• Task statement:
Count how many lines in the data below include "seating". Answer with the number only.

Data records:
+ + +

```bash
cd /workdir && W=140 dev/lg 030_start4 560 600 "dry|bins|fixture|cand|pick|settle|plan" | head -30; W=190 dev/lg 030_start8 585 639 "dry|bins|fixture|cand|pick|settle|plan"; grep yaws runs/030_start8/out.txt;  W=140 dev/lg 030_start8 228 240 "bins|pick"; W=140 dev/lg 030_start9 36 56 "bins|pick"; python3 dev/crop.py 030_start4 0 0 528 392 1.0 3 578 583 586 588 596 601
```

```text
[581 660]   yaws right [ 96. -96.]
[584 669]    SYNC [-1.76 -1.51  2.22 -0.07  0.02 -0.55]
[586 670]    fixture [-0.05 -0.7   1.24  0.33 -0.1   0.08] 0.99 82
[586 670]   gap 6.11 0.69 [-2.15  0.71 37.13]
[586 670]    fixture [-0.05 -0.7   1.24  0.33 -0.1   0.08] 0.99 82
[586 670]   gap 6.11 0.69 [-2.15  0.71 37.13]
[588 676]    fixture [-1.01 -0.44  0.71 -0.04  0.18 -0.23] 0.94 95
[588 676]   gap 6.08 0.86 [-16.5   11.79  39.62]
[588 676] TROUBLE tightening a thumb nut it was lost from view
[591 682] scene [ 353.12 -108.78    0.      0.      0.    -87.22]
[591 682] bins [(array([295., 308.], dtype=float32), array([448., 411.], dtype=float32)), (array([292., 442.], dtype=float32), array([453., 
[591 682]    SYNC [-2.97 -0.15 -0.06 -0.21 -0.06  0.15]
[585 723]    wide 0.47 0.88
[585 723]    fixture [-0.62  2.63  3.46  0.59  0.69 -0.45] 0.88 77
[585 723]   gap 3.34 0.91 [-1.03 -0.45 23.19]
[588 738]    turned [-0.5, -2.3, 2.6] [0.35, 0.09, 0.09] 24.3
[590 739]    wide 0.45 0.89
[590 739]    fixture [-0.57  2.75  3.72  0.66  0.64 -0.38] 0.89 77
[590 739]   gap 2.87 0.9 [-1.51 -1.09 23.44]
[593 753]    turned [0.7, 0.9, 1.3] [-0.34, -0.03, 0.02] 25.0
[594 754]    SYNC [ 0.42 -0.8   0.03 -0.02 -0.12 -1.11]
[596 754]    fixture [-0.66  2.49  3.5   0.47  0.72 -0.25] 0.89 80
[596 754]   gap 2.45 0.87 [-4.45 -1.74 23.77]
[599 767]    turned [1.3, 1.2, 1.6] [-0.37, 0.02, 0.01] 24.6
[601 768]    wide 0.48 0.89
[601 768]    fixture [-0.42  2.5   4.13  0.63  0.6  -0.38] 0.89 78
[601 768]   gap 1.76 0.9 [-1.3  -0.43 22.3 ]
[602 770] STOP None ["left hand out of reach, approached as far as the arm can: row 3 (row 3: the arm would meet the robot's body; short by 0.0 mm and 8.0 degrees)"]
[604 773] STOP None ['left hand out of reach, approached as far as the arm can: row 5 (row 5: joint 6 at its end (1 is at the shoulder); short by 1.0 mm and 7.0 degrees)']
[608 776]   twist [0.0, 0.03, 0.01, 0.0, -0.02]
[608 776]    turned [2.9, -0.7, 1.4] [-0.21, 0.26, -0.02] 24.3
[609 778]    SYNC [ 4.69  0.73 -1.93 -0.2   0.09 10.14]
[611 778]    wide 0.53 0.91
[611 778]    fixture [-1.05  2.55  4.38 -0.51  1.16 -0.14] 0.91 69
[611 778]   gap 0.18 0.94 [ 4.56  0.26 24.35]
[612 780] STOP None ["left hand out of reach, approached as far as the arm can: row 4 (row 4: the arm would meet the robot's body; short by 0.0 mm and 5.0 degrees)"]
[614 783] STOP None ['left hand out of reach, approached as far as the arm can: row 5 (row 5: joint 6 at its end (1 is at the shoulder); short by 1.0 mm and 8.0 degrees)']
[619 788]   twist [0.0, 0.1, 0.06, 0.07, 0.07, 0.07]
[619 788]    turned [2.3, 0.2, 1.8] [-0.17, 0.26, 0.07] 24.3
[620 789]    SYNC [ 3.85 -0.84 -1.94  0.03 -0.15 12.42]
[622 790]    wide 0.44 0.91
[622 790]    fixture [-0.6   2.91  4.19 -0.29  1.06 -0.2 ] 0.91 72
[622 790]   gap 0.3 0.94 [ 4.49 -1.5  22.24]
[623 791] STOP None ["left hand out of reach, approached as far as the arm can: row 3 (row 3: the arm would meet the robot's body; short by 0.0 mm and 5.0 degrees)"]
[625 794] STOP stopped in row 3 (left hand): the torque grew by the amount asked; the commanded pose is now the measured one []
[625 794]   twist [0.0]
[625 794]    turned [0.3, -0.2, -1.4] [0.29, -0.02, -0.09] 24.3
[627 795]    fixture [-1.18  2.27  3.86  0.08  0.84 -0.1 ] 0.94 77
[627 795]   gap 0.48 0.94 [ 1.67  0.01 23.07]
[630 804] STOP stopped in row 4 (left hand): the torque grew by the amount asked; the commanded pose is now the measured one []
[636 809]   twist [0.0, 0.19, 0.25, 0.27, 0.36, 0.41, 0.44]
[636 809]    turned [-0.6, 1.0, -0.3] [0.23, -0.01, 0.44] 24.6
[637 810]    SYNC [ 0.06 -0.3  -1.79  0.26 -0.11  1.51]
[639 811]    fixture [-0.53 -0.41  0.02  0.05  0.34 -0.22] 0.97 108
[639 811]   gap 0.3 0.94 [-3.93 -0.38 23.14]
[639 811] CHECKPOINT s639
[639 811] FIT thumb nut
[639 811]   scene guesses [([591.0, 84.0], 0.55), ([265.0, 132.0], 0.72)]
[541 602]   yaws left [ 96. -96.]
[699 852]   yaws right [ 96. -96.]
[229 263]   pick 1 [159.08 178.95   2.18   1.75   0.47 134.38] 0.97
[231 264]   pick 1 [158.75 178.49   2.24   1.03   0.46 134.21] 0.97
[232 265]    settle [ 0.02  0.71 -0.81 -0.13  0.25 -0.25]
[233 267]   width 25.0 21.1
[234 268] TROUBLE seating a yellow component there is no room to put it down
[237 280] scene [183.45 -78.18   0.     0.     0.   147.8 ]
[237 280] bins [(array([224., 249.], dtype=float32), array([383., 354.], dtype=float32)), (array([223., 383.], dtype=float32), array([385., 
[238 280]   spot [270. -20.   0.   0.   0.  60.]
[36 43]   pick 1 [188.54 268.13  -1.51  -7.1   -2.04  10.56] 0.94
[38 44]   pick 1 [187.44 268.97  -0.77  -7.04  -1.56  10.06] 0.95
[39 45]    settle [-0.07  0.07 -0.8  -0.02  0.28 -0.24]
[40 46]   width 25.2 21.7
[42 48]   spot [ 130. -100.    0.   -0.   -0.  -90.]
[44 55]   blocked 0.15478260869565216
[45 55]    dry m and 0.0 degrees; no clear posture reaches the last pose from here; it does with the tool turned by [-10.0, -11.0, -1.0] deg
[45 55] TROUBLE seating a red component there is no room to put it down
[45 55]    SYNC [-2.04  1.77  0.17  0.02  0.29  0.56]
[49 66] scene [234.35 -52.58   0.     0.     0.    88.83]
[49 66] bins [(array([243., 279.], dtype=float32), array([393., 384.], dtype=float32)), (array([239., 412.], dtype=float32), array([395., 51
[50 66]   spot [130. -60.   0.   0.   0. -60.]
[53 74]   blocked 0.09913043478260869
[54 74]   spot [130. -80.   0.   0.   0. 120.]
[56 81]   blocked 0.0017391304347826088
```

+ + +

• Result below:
2